Il
cardinale Ravasi predicherà da oggi gli Esercizi Spirituali a papa Ratzinger
con Celestino V, prima di Ignazio di Loyola. Il papa “vile” di Dante, poi santo
della chiesa, seguirà dunque Benedetto XVI per sette giorni. L’accostamento incombeva,
è stato il primo pensiero di tutti all’annuncio lunedì della dimissioni del
papa. Ma era anche previsto da Pasolini, si può aggiungere, antevisone
aggiungendo ad antevisione.
Un
Pasolini straordinariamente eversivo, pur nella sua polemica anti-contestazione,
scriveva su “Tempo Illustrato”, il 28 settembre 1968, un peana in onore di papa
Paolo VI, che proponeva scismatico, oppure dimissionario – non da vile, da
fautore della verità, o della rivoluzione. A motivo di un articolo del suo
segretario di Stato, cardinale Cicognani, che chiedeva l’ammodernamento della
Costituzione, “per seguire il ritmo della società in profonda e accelerata
trasformazione”. Su questo presupposto: “In Italia la democrazia è solo
formale”.
Il
poeta (il lungo articolo è nella raccolta “I dialoghi”, pp. 491-5) ci vedeva
“una sovversione”, ancorché legale, e prefigurava anzi uno scisma.

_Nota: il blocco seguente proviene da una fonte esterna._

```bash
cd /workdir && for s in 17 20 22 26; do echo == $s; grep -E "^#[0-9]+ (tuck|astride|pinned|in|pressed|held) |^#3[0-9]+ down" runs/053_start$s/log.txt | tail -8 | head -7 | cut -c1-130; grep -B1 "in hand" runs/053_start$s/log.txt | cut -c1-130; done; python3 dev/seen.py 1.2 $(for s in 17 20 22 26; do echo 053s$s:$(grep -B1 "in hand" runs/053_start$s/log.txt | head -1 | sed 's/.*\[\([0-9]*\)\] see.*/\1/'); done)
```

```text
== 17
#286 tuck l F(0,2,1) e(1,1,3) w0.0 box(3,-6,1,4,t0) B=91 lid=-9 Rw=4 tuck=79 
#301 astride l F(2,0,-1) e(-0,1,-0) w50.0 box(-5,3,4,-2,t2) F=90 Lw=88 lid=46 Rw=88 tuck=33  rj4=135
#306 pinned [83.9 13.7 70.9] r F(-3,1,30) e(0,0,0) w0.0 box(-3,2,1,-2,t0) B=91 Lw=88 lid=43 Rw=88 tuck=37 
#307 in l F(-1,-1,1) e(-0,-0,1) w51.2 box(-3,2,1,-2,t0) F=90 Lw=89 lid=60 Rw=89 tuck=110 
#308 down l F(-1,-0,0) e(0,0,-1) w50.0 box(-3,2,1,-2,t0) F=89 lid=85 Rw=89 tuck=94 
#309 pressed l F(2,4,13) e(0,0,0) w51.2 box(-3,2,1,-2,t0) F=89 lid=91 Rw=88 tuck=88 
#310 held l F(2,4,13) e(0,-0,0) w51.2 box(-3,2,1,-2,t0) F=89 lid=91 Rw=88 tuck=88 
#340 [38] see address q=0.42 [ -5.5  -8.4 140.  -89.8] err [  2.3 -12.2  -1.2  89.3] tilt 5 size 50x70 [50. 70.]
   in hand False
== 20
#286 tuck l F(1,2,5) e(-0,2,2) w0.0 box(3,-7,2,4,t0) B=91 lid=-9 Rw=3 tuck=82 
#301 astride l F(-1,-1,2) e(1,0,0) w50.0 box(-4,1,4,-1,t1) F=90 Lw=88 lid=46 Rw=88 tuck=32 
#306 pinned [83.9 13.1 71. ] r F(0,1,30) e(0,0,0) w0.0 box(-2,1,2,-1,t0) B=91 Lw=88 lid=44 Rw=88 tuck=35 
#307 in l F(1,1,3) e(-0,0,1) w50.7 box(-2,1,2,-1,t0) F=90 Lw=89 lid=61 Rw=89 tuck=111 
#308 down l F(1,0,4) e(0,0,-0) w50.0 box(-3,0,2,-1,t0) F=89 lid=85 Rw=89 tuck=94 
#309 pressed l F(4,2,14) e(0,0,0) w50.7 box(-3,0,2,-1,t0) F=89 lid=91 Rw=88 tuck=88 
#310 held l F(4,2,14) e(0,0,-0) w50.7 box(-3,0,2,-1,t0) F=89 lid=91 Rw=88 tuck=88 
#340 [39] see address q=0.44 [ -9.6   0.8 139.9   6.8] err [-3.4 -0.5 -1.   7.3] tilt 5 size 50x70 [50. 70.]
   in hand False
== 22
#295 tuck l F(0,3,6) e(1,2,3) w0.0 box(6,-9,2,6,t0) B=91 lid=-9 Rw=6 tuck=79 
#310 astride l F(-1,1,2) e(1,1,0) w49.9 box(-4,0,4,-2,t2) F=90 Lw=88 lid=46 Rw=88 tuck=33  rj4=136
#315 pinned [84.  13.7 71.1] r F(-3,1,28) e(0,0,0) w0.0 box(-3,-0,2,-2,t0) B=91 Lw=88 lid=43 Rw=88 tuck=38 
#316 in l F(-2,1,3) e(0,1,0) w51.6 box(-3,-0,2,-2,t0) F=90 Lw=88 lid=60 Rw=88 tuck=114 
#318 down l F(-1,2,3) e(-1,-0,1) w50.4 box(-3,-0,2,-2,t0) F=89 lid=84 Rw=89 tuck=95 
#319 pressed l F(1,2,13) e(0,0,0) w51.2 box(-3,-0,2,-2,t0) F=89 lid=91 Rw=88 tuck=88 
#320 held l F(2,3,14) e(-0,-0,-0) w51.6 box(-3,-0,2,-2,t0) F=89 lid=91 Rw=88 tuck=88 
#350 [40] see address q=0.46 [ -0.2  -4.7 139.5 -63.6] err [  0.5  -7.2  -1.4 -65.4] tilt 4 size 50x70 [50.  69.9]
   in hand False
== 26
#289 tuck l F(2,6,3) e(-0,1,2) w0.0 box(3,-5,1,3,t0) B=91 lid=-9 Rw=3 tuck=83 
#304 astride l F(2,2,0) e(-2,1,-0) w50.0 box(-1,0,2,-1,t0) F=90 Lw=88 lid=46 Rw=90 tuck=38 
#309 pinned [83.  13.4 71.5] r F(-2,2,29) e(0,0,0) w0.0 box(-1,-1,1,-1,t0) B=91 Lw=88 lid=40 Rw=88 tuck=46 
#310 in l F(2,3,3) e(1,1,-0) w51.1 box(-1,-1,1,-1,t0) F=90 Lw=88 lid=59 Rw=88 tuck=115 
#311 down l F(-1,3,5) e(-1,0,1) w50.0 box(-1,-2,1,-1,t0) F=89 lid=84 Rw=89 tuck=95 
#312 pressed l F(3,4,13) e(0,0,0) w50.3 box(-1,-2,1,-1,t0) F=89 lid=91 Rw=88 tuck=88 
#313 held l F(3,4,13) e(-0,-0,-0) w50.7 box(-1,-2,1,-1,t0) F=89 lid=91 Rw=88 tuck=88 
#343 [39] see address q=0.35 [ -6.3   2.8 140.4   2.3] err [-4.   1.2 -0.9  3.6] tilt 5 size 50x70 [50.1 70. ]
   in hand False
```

Comunque, Paolo
VI si sarebbe staccato dalla chiesa: “O compiere il gran rifiuto, e lasciare il
papato come Celestino V che è stato forse il più grande dei papi (ma certamente
il più santo); oppure scatenare lo scisma, distinguendo, con sé, dal clerico-fascismo
la Chiesa Cattolica”.
Il
papa eretico si leggeva finora come un trovata giornalistica, da column settimanale, il genere
“provocazione” che Malaparte aveva creato coi “Battibecchi”. Ma era
evidentemente una profezia.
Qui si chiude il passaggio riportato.